From Country Life, Gianina Schwanecke
There's an art to beekeeping, and it starts with pheromones - the invisible chemical scents you produce.
"Working beehives you've got to be totally relaxed," says Frank Lindsay, a man with more than half-a-century's worth of experience tending to bees.
His fascination with bees started after a childhood visit to a Havelock North honey factory. However, a failed attempt to start his own hive in which his father and brother were stung multiple times, saw him banned from keeping bees until he got older
Later working as a technician for the Post Office gave him enough time to tend to bees and he got his first hive in 1970. At its peak, Frank kept about 450 commercial hives across Wellington, Horowhenua, Ōtaki.

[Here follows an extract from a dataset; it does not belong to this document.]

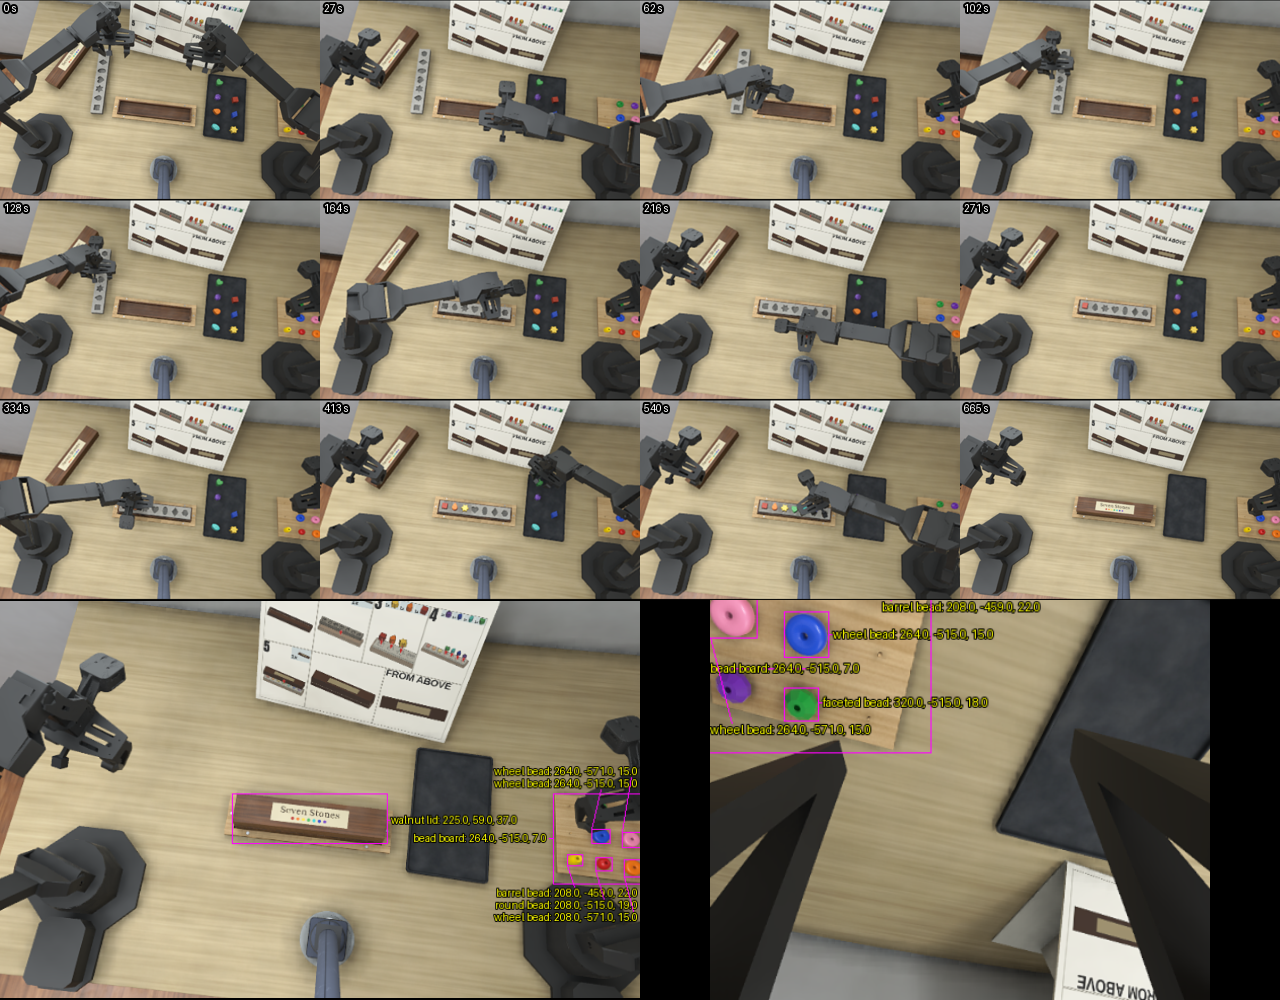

"Most beekeepers only have their hives within 30km radius but we had ours over a 100km radius because it's just a coastal strip.
"Wellington is known for its southerlies. When the southerlies occur during our summer and spring we don't get much honey. And in Ōtaki it's sheltered from the southerlies. So when it's bad weather here, it's good weather there ... best of both worlds."
These days he's focused on helping grow future and hobbyist beekeepers through helping tend to hives on the outskirts of Wellington, run by the Wellington Beekeepers Association.
"Generally a box of bees is around about 15-20,000 bees. In Wellington area, it's around about 30 kilos [of honey] per hive."
Bees gather pollen from trees in spring, then from pasture from December onwards, which they use to make honey.
The wider Wellington region produces a bush blend, often marked by dark orange pollen from gorse flowers, as well as the white, sugary honey made of pollen collected from pōhutukawa flowers.
"Everything that is a weed is great for bees. If you're in an area that has a bit of bush and open farmland, the bees do really well.
It all depends on how many beekeepers are around. Frank says this is the first year they've really started producing honey with many beekeepers exiting the mānuka honey industry.
"They're entering season collapse," he says. "It was a gold rush and then everybody jumped on it. Even the family businesses are hurting and they've dropped their numbers to be more sustainable."
Changes in farming practices have also influenced changes in beekeeping, with the rise of rotational grazing practices reducing the amount of clover available for bees
"We're just a Cinderella industry that sits in the background. If you're a kiwifruit or avo grower we're really important but if you're a farmer we're just providing a source of free pollination which they don't see."
Late autumn is a time for maintenance jobs like replacing frames and checking the health of the hive.
"Some of your best production hives have high [varroa] mites at the end of the summer and then they collapse."
Varroa mites are an ectoparasite which suck the blood of the bees and can lead to other viruses infecting the hive.
Every week Frank checks on the club's hives and photographs the mite fall, to track the number of varroa mites in the hive. He uses artificial intelligence programmes to do the counting for him
"The difference between 1 percent which is 3 mites per 100 bees and 5 percent which is 15 mites, is you only get half the honey crop."
Frank is a life member of several beeclubs, including the Wellington Beekeepers Association, the Southern North Island Beekeepers Group and National Beekeepers Association.
The Southern North Island Beekeepers Group is running it's own conference in Whanganui in August, with Australian beekeeper and scientist Randy Oliver coming to talk more about varroa mites.